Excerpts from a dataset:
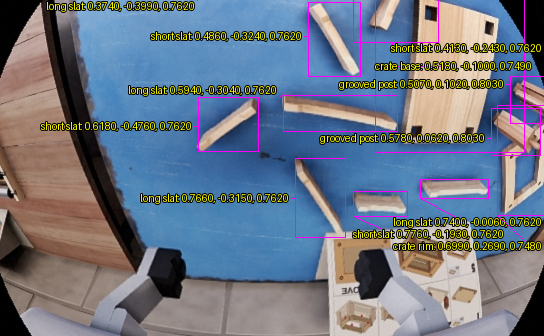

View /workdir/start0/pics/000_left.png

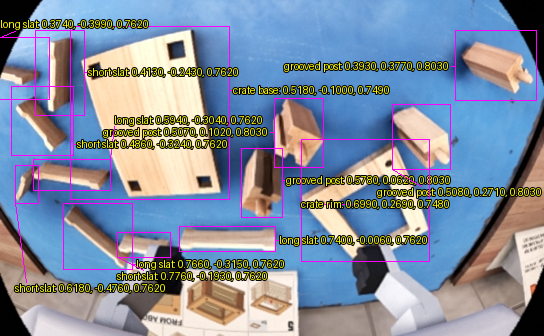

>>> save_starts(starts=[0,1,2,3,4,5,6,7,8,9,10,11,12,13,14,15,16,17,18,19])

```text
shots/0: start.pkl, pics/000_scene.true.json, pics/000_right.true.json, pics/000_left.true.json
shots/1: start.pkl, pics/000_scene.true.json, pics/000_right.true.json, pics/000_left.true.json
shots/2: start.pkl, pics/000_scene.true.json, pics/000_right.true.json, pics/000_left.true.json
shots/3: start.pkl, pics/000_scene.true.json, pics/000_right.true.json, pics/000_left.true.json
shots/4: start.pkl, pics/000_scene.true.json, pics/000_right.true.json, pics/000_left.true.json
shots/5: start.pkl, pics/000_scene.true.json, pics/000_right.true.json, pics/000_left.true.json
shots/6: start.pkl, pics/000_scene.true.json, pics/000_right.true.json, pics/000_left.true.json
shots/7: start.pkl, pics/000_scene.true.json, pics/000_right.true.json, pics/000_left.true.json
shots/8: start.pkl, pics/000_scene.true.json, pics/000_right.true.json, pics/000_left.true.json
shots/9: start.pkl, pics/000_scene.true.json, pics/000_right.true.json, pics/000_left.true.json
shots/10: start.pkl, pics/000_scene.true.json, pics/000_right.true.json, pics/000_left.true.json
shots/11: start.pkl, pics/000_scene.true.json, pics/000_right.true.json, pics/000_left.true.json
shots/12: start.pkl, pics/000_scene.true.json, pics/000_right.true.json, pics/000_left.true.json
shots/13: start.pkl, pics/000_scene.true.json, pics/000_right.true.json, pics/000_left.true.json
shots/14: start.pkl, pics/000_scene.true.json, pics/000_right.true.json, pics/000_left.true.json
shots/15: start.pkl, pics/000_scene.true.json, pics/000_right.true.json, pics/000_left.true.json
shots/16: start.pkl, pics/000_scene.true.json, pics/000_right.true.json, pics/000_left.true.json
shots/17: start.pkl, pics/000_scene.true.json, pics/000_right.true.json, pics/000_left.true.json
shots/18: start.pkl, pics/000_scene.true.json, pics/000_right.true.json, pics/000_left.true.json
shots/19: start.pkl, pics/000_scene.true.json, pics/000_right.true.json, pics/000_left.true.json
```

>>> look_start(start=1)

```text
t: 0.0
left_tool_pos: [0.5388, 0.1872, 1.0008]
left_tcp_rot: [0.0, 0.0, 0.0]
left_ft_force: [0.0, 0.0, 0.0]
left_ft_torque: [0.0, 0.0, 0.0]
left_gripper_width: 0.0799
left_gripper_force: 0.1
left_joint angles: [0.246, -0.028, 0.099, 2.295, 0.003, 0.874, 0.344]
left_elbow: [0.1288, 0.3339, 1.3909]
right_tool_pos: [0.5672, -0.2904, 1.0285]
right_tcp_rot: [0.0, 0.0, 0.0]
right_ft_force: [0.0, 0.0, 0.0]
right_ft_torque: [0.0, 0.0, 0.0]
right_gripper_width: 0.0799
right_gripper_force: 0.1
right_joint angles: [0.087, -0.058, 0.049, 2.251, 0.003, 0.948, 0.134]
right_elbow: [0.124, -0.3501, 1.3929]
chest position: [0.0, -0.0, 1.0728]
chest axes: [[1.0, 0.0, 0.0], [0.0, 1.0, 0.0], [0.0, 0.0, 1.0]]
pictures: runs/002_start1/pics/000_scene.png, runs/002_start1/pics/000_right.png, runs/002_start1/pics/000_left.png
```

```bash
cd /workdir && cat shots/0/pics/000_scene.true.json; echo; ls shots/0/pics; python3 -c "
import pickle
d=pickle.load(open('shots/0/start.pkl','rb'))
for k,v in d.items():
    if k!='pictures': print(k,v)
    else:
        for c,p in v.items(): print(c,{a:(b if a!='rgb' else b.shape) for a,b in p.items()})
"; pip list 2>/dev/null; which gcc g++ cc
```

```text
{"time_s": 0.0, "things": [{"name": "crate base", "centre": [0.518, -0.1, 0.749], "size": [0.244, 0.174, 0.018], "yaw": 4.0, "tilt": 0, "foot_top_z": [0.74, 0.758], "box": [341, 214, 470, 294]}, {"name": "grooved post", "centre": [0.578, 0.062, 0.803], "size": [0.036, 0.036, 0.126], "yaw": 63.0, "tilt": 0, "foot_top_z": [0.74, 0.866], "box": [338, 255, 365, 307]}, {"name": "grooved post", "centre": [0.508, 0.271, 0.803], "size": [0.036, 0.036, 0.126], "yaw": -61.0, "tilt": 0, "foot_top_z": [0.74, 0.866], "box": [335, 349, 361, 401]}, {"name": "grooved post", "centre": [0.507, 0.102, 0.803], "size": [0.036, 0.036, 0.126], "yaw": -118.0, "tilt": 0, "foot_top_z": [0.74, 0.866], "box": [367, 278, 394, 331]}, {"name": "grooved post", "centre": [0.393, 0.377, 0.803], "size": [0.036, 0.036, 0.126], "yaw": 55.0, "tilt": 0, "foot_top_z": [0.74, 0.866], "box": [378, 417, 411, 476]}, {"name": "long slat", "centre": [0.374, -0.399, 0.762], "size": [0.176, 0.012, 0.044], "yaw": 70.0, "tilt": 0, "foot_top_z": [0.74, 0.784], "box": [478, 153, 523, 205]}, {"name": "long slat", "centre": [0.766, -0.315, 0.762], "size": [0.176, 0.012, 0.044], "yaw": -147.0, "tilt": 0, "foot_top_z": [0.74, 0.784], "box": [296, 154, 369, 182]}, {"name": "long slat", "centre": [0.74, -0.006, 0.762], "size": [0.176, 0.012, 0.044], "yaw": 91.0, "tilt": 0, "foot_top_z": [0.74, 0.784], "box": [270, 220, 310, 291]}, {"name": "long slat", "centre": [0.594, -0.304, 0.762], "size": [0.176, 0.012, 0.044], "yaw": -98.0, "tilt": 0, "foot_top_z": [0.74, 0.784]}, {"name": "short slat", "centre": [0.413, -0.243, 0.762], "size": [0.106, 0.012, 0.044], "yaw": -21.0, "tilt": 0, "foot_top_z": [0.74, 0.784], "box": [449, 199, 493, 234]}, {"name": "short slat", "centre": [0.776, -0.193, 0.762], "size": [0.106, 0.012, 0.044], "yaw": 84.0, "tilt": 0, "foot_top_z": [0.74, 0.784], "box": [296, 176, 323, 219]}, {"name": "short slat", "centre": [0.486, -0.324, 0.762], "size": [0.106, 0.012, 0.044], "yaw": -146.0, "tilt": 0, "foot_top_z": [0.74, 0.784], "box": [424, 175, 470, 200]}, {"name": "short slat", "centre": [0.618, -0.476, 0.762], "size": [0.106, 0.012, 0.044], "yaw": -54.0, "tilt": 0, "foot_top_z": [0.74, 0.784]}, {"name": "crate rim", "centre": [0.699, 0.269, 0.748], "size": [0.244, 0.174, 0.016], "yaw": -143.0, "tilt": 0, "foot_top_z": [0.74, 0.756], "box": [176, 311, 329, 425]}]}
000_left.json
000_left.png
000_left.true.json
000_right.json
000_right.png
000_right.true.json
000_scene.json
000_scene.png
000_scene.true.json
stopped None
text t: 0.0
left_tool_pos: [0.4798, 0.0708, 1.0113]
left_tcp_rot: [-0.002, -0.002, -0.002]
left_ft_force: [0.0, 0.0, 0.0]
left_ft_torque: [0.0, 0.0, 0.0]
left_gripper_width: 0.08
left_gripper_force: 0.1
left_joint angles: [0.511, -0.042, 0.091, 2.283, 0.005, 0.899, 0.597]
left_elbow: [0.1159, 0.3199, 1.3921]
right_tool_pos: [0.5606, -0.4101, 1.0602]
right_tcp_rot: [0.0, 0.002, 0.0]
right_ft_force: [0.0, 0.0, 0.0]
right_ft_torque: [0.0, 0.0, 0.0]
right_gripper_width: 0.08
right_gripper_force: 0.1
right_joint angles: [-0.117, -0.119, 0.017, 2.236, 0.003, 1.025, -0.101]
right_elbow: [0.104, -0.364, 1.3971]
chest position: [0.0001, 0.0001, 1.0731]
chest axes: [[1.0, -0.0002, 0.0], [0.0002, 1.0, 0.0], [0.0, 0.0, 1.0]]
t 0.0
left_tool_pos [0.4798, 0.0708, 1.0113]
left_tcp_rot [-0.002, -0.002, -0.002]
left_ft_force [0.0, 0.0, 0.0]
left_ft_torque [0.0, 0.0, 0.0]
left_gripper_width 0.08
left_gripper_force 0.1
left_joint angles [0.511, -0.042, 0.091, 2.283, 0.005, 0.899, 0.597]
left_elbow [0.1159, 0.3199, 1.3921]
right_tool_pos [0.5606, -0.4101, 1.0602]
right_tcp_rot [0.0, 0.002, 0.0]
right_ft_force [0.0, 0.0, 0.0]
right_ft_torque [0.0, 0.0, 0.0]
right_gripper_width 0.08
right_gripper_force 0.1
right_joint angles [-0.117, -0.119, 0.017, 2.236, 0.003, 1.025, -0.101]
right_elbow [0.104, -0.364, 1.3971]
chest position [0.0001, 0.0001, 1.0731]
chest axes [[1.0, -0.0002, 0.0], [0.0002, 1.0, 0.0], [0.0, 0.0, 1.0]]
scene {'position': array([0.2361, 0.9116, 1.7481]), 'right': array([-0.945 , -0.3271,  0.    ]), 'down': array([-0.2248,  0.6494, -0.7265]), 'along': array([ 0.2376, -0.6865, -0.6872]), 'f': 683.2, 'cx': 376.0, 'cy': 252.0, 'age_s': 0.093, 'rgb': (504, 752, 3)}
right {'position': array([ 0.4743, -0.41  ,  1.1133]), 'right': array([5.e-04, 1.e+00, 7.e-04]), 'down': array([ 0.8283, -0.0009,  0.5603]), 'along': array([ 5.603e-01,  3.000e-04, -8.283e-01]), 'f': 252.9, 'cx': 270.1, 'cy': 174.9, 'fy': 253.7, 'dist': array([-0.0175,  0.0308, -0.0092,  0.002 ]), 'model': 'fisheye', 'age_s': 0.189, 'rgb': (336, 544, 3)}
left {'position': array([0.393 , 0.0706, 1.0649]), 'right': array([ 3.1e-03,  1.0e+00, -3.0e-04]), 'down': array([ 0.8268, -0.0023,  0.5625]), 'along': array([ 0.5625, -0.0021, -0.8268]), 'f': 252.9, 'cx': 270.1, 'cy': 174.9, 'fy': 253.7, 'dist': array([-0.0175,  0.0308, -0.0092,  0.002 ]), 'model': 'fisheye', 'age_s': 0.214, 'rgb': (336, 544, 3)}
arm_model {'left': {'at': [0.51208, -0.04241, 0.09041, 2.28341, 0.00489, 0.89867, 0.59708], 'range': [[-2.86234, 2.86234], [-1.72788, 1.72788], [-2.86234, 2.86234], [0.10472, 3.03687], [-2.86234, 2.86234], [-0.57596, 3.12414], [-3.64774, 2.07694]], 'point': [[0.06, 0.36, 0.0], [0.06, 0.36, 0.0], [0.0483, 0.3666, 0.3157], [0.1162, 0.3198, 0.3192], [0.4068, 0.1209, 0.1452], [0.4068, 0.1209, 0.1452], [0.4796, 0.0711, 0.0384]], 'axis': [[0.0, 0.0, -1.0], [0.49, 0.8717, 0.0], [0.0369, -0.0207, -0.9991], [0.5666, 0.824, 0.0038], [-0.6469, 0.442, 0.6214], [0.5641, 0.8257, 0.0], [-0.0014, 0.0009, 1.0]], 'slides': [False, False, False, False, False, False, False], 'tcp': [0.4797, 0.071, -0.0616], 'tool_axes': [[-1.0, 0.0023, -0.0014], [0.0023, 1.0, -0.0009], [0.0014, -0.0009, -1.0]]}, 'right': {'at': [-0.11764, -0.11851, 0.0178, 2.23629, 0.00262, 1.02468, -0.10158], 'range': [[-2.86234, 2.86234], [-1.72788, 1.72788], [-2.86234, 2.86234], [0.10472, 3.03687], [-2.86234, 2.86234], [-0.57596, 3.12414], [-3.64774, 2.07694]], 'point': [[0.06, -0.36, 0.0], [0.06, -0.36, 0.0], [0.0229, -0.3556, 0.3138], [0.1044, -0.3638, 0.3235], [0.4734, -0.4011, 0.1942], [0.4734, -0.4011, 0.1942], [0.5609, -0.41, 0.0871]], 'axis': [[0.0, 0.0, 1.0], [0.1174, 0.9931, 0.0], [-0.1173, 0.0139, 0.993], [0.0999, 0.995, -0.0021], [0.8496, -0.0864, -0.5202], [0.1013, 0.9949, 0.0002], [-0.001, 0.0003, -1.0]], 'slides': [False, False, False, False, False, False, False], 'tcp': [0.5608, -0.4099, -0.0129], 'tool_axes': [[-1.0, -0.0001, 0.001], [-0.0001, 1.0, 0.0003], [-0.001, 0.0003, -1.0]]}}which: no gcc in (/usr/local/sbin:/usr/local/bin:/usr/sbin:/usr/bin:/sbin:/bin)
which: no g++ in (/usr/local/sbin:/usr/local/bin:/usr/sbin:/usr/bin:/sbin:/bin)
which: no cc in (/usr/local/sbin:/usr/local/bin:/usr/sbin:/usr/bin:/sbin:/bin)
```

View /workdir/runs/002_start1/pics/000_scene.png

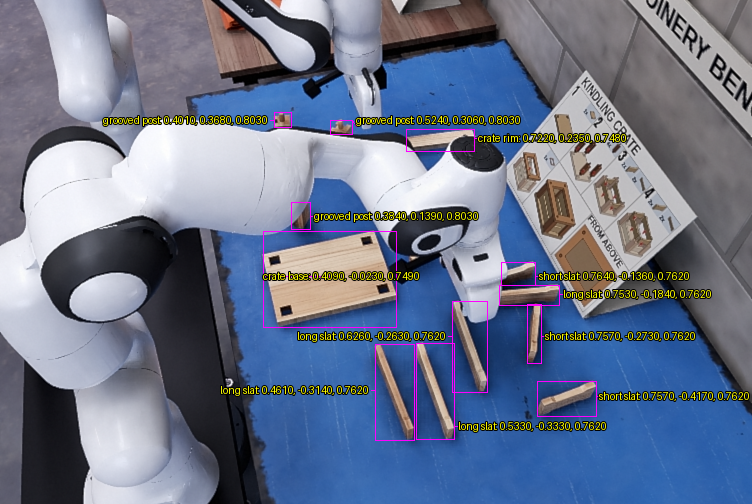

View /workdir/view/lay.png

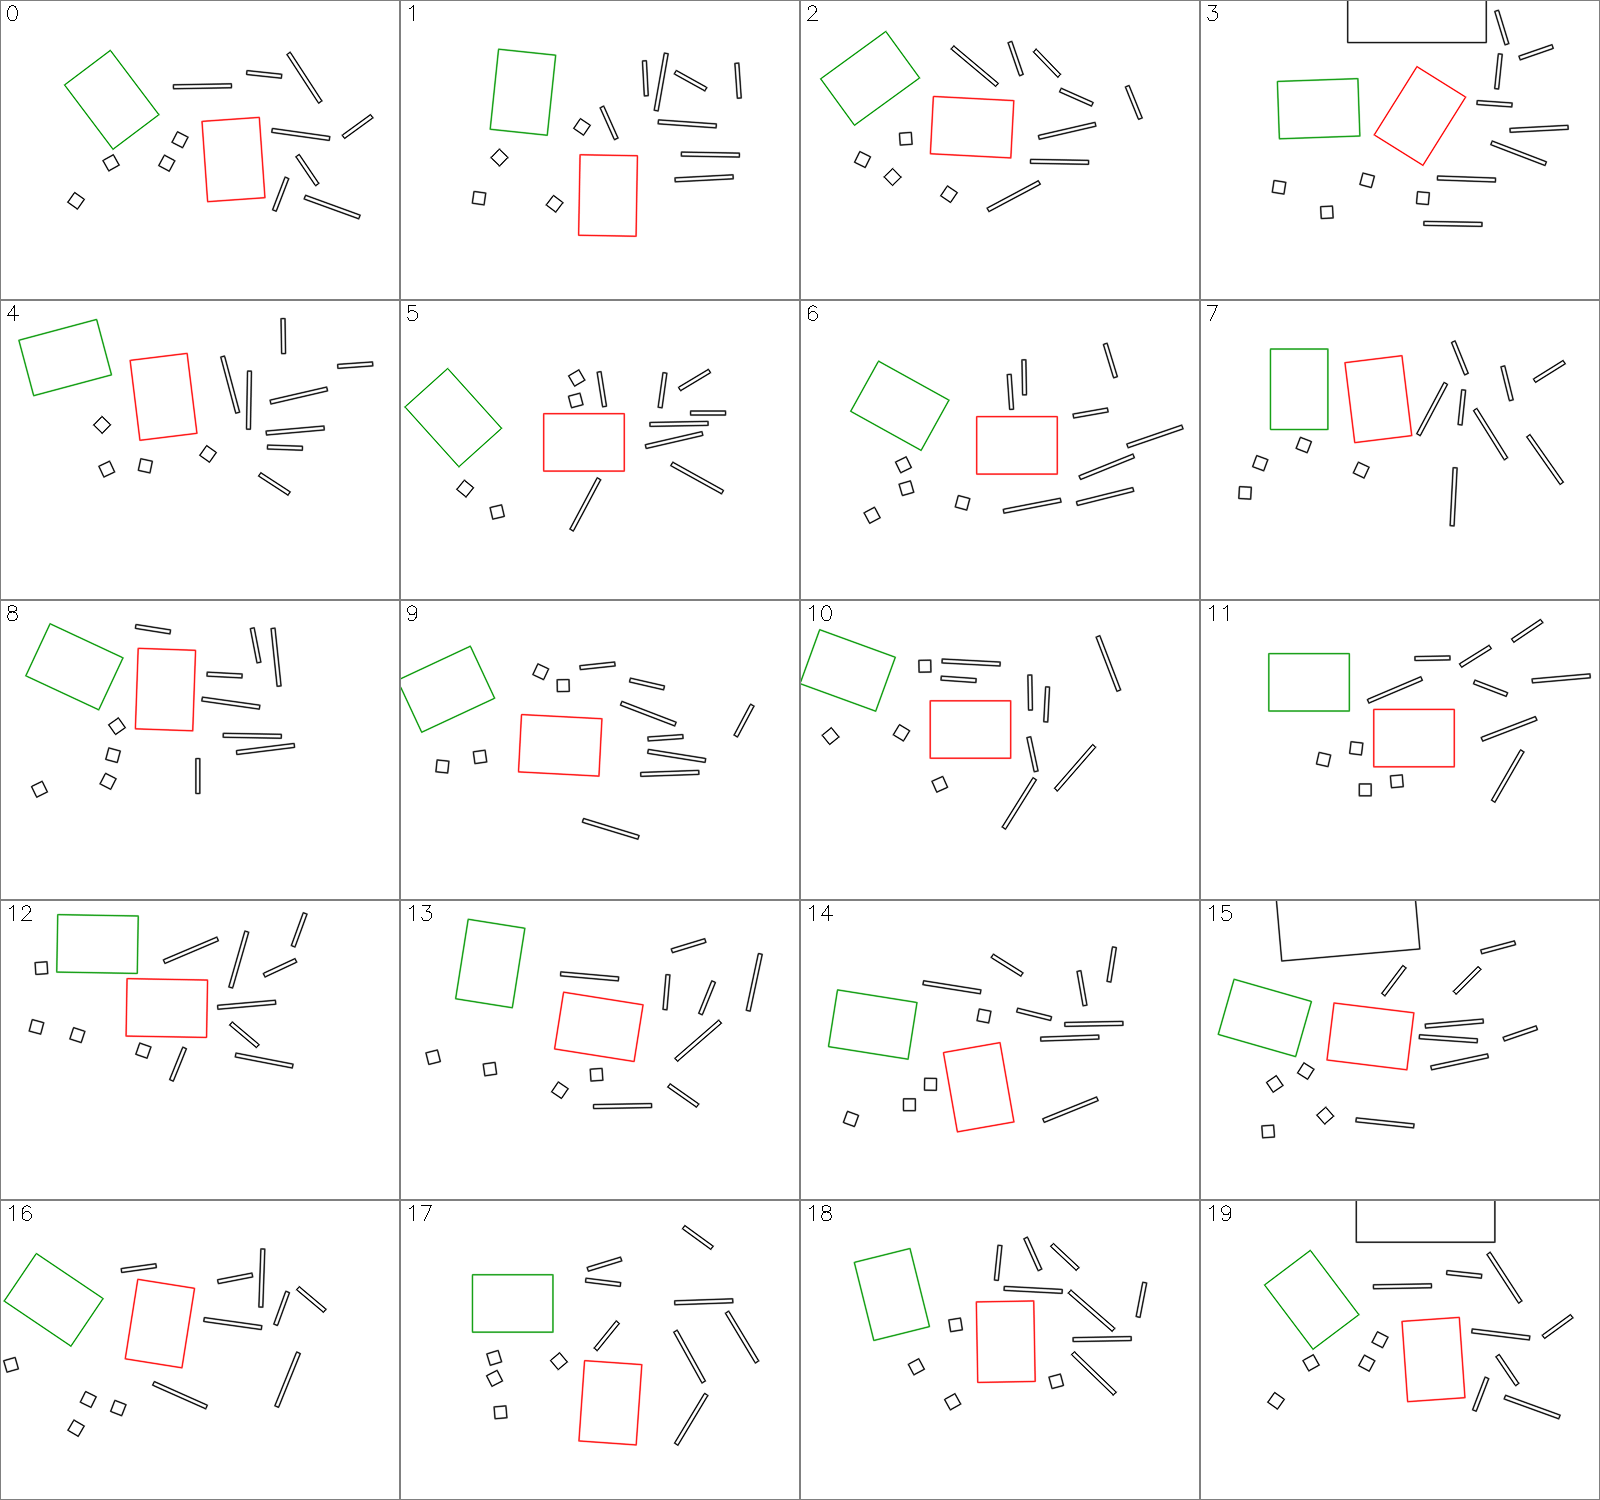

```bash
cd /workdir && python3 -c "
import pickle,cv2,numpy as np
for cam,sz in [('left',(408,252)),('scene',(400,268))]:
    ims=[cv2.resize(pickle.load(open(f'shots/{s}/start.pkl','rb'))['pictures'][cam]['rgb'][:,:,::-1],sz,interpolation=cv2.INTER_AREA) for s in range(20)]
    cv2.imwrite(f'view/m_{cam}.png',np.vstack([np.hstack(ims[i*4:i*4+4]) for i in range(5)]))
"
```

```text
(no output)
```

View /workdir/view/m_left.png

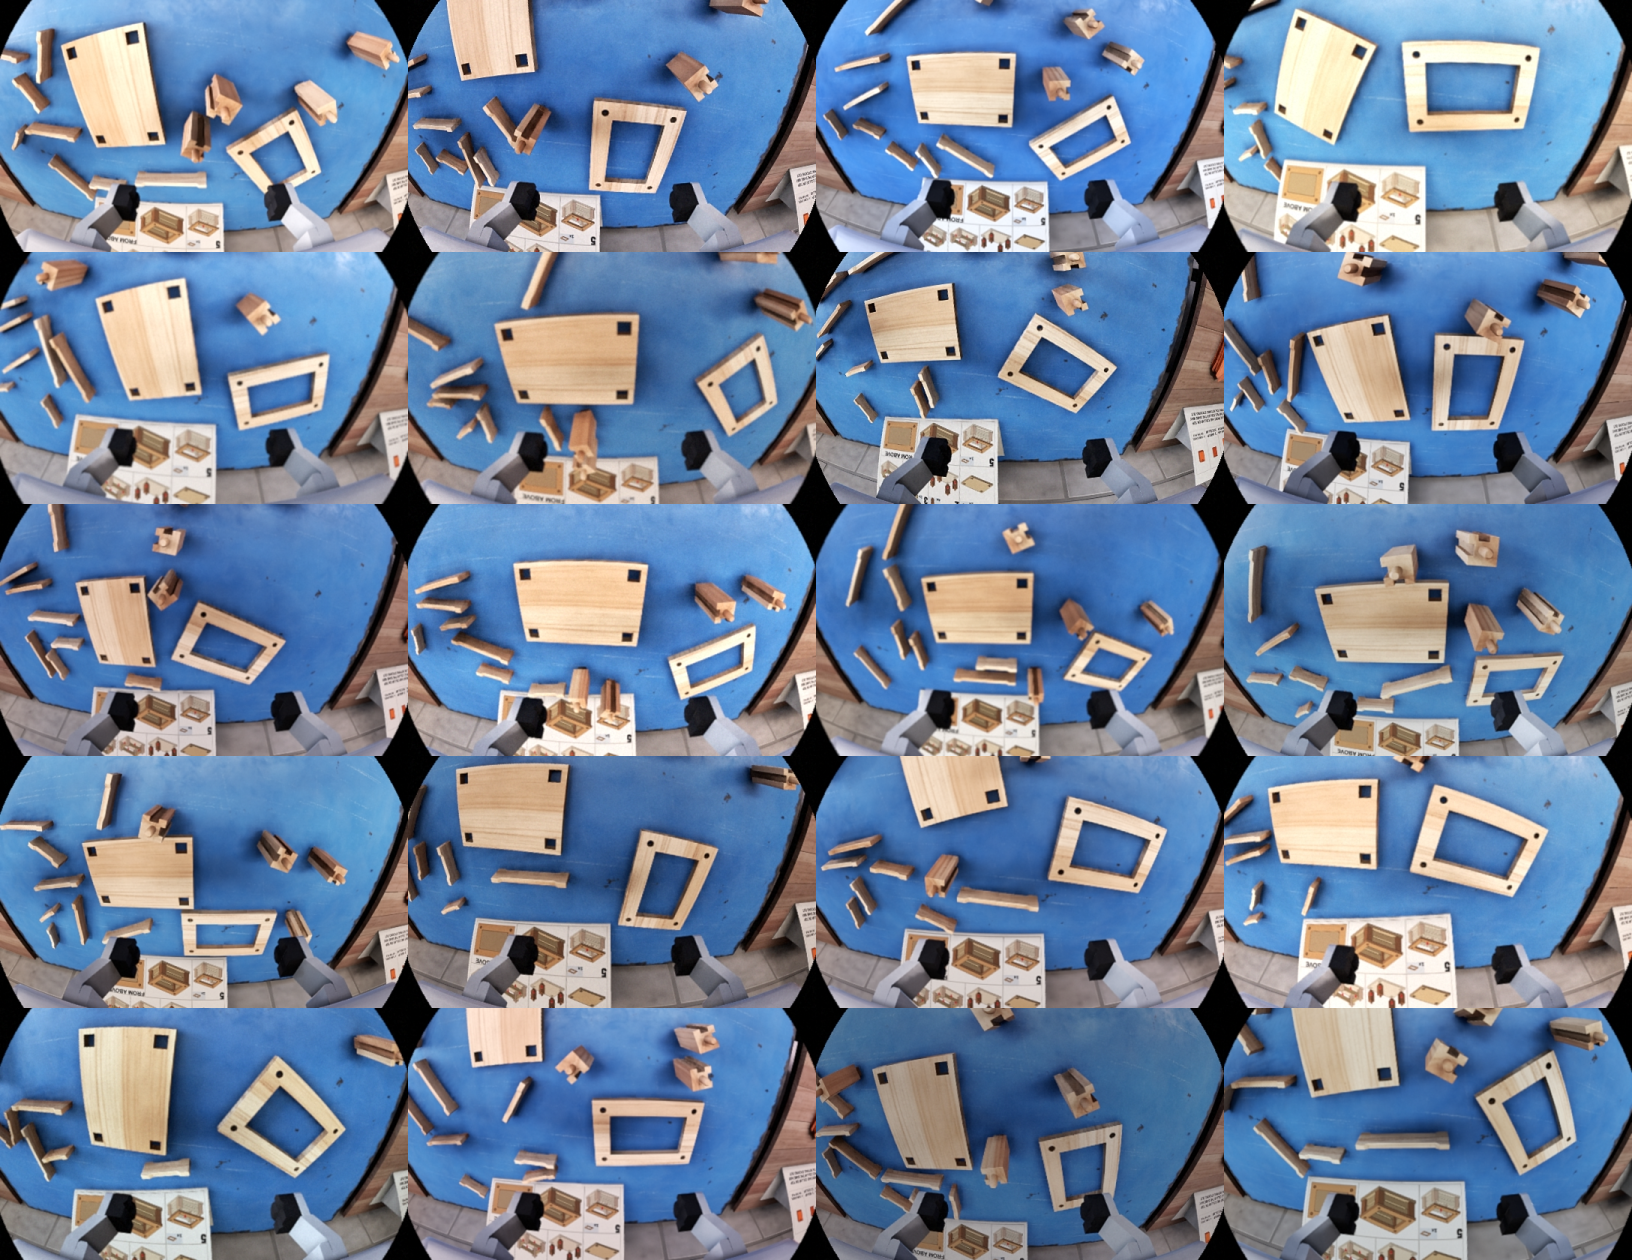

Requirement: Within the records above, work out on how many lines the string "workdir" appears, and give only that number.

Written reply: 6